In conclusion, total CAC scores and vessel-specific coronary artery calcium scores were independent and incremental predictors of all-cause mortality. CAC scores of 100+ were a strong predictor of mortality. Coronary artery calcium scores may have a role in monitoring and predicting survival in the MHD population. This potentially may be used to help delineate those in need of more aggressive therapy and risk management by such means as phosphate binder choice, calcium-phosphate control, lipid lowering medications, and diligent monitoring.
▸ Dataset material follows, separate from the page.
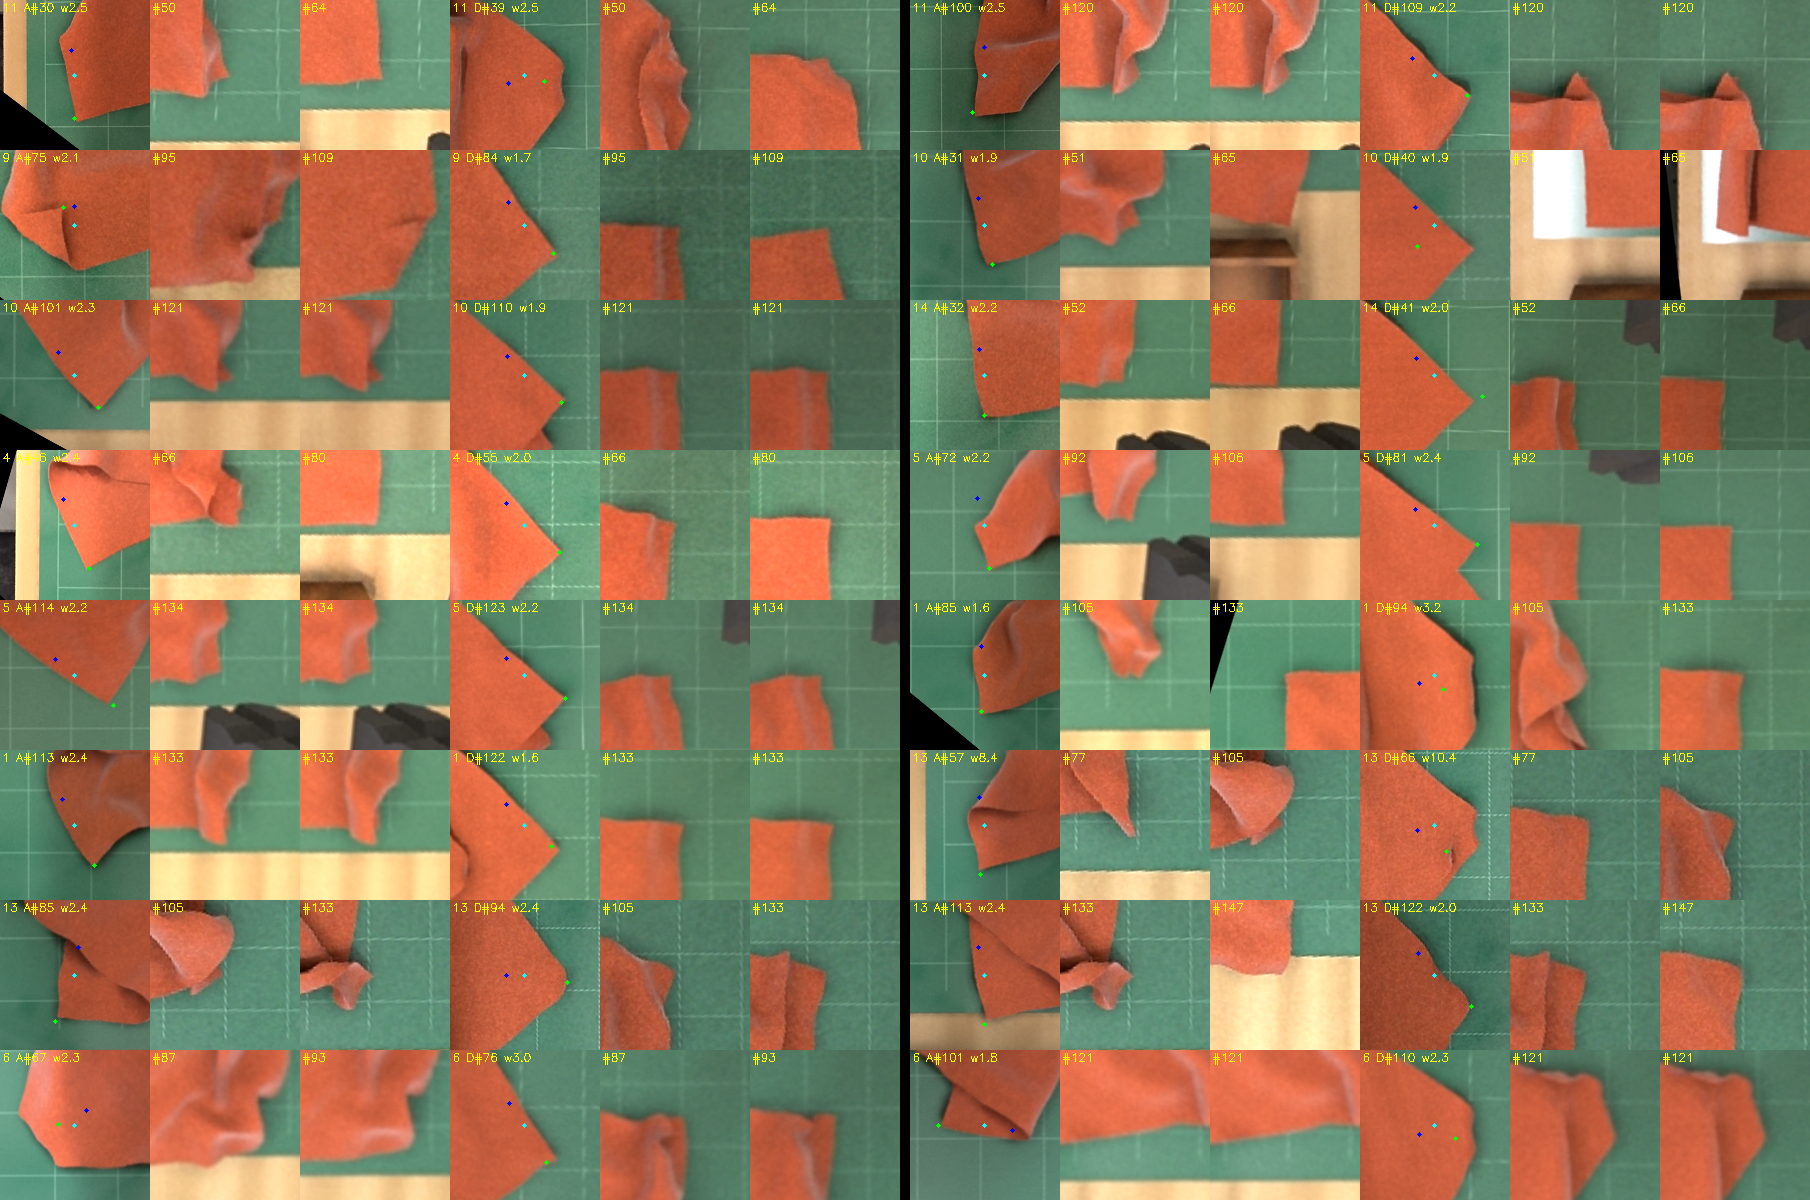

Maintaining a lower CAC burden may have positive implications on the patient's mortality in this particular population.

Disclosure

K.K.-Z., C.P.K. and/or M.J.B. have received grants and/or honoraria from Abbott (manufacturer of Calcijex™ and Zemplar™), Amgen (manufacturer of Sensipar™), Fresenius (distributor of PhosLo), Genzyme (manufacturer of Hectoral™, Renagel and Renvela™), and/or Shire (manufacturer of Fosrenol™). Other authors have not declared conflicts of interest.

Acknowledgements

The authors are grateful to Ms. Stephanie Griffith and Dr. Victor Goh, at Harbor-UCLA GCRC Core Laboratories for the management of blood samples and measuring inflammatory markers. The authors also are grateful to Jima Tiano for her help in scheduling subjects and collecting data.

This study was supported by National Institutes of Health, National Institute of Diabetes, Digestive and Kidney Disease grants R21-DK61162 and K23-DK061162 (for K.K.-Z.). Additional sources of funding include research grants from DaVita Clinical Research, a research grant from Genzyme, a philanthropist grant by Mr. Harold Simmons (for K.K.-Z.), and a General Clinical Research Center grant No. M01-RR00425 from the National Centers for Research Resources, National Institutes of Health.

Footnotes

The abstract of this article was presented during the National Kidney Foundation (NKF) annual conference, April 2–6, 2008, in Dallas, Tex., USA.